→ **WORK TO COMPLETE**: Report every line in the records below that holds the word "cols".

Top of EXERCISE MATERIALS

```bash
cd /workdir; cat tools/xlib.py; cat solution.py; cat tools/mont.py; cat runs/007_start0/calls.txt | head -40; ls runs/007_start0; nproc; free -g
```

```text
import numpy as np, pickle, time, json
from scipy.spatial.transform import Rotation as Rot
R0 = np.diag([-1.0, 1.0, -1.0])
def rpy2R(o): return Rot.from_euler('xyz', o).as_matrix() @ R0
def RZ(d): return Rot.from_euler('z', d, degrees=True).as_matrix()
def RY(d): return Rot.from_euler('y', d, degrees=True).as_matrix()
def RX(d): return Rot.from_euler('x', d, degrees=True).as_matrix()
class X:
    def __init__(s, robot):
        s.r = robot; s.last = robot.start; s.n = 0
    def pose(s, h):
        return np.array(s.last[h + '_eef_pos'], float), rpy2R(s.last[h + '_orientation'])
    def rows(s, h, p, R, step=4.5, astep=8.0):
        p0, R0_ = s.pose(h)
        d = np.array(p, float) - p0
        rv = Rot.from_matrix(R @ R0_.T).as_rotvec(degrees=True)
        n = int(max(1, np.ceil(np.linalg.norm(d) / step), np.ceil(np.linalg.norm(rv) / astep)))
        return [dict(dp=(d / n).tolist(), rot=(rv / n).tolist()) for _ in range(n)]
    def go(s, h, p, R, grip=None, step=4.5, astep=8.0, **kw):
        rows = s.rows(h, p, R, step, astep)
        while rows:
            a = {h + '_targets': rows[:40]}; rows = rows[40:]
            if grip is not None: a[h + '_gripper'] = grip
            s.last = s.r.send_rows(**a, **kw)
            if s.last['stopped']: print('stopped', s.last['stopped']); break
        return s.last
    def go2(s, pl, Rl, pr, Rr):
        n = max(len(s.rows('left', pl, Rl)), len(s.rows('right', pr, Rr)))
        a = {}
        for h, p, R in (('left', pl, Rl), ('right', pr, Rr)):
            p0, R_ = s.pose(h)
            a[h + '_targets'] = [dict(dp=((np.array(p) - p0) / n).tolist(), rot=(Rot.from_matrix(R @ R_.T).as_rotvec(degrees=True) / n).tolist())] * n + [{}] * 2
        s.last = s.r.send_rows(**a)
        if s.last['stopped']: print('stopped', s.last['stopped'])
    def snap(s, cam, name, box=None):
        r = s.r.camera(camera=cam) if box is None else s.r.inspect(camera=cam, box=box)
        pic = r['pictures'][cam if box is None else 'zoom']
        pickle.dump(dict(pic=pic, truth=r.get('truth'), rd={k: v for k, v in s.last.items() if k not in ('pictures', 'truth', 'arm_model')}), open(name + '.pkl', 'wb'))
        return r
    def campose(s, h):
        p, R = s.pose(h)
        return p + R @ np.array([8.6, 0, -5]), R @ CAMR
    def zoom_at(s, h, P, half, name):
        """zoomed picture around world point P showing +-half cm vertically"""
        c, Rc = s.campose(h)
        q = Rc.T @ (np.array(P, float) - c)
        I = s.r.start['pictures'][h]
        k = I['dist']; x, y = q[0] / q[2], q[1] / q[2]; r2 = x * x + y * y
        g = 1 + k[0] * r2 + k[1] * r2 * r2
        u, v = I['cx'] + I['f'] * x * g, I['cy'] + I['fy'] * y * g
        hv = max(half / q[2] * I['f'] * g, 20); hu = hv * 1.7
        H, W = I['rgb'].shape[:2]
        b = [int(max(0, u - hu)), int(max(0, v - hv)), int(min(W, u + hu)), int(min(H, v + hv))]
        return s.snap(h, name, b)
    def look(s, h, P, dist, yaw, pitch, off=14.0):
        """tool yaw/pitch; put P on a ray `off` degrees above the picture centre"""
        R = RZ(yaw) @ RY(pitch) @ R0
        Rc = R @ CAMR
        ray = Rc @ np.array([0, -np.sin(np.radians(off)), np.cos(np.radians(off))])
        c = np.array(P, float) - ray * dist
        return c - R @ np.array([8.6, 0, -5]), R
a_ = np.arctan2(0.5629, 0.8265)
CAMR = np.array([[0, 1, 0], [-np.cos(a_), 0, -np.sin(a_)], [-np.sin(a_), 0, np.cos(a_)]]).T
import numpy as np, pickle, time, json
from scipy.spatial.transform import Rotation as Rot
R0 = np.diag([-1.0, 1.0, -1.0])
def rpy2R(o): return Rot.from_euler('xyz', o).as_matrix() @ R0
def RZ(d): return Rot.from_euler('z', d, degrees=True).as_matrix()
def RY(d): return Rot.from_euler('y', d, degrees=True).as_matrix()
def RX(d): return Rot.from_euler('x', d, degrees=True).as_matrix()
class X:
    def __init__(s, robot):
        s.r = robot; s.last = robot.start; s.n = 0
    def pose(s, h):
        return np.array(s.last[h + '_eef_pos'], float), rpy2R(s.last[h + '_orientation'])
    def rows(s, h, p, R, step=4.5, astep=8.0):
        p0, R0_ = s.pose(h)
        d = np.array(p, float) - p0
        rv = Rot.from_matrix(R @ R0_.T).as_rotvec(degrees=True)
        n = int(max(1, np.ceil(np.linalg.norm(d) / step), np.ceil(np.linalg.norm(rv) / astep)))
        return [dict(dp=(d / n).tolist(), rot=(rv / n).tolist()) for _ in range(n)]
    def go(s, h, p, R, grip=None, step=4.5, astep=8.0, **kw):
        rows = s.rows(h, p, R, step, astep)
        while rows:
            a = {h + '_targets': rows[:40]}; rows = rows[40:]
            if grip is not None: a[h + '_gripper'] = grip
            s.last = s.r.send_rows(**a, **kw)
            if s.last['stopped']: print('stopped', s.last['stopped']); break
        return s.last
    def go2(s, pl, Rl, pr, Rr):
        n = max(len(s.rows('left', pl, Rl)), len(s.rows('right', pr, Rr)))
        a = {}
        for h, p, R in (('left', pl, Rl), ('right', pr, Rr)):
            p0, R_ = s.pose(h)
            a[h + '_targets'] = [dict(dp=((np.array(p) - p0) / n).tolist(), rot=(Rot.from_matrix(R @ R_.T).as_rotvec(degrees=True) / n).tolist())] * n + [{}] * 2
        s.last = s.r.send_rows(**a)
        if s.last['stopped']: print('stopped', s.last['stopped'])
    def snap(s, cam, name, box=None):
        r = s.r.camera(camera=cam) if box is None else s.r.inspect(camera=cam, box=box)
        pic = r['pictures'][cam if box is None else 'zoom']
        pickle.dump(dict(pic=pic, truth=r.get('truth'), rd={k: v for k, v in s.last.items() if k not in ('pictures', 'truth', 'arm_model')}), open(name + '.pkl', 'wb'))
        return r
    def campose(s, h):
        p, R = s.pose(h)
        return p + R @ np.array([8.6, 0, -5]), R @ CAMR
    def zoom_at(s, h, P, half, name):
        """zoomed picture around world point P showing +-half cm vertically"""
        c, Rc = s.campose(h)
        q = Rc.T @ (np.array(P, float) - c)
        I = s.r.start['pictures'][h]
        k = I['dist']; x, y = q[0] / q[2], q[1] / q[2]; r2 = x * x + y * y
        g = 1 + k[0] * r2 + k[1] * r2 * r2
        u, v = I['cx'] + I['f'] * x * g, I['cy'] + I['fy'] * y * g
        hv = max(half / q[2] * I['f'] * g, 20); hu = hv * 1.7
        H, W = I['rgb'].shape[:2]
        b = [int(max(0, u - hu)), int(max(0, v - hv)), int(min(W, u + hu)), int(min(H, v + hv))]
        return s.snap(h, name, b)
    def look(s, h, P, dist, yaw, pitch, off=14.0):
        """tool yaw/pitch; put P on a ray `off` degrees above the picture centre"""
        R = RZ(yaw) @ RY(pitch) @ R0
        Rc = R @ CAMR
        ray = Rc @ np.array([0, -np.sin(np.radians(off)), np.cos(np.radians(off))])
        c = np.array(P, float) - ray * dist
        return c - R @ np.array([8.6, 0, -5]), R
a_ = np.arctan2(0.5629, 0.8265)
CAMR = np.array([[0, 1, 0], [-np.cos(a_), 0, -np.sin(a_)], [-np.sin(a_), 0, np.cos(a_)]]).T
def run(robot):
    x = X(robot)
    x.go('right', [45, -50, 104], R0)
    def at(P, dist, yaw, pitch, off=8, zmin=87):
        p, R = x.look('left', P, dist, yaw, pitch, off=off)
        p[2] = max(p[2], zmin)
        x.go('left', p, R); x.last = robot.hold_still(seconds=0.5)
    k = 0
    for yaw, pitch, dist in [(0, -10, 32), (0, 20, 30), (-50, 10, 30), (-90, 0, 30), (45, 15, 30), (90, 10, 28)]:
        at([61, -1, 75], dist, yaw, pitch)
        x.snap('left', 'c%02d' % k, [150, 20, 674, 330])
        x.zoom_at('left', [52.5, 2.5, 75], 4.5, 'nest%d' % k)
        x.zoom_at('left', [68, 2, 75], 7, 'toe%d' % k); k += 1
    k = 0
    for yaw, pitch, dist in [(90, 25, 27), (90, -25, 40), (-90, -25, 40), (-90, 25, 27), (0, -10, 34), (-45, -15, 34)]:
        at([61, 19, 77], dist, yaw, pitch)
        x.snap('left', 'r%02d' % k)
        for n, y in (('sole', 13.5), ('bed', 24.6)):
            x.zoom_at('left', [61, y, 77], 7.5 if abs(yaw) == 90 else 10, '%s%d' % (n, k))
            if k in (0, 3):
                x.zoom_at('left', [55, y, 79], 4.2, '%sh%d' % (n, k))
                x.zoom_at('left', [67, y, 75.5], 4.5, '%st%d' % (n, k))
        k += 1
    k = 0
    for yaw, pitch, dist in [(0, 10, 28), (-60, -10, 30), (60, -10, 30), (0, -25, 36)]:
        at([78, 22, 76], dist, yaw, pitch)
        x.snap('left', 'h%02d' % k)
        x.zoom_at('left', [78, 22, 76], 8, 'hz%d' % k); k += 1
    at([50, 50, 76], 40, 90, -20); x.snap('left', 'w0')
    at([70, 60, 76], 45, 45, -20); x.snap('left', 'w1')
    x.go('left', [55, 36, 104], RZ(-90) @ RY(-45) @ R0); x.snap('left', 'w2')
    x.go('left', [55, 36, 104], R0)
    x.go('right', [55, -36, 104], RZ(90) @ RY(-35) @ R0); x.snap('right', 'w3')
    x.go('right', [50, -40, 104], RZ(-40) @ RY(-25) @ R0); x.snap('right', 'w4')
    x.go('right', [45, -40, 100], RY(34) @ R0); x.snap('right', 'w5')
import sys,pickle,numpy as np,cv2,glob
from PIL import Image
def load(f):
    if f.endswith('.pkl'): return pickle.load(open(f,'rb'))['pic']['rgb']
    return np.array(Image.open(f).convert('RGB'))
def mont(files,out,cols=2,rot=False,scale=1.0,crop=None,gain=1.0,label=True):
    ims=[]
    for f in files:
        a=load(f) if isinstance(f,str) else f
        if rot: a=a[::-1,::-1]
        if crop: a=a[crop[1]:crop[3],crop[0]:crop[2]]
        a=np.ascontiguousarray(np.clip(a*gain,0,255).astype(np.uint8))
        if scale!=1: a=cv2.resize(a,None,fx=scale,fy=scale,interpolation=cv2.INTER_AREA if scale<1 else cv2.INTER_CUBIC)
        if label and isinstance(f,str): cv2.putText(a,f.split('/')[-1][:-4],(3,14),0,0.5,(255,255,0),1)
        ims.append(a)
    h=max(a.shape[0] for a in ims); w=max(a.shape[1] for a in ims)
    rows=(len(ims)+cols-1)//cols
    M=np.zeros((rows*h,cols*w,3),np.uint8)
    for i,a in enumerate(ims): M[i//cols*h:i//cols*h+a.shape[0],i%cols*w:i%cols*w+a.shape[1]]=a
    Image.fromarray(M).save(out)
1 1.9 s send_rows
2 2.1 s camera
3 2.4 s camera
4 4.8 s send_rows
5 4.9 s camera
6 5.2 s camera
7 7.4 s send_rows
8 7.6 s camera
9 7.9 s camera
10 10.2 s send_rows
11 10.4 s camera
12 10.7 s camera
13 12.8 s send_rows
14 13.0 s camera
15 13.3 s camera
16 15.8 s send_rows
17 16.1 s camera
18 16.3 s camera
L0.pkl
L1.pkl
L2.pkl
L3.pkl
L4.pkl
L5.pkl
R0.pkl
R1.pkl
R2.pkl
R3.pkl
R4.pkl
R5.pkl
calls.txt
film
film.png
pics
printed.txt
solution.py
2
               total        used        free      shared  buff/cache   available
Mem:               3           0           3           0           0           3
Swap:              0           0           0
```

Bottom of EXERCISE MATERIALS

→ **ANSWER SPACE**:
def mont(files,out,cols=2,rot=False,scale=1.0,crop=None,gain=1.0,label=True):
    rows=(len(ims)+cols-1)//cols
    M=np.zeros((rows*h,cols*w,3),np.uint8)
    for i,a in enumerate(ims): M[i//cols*h:i//cols*h+a.shape[0],i%cols*w:i%cols*w+a.shape[1]]=a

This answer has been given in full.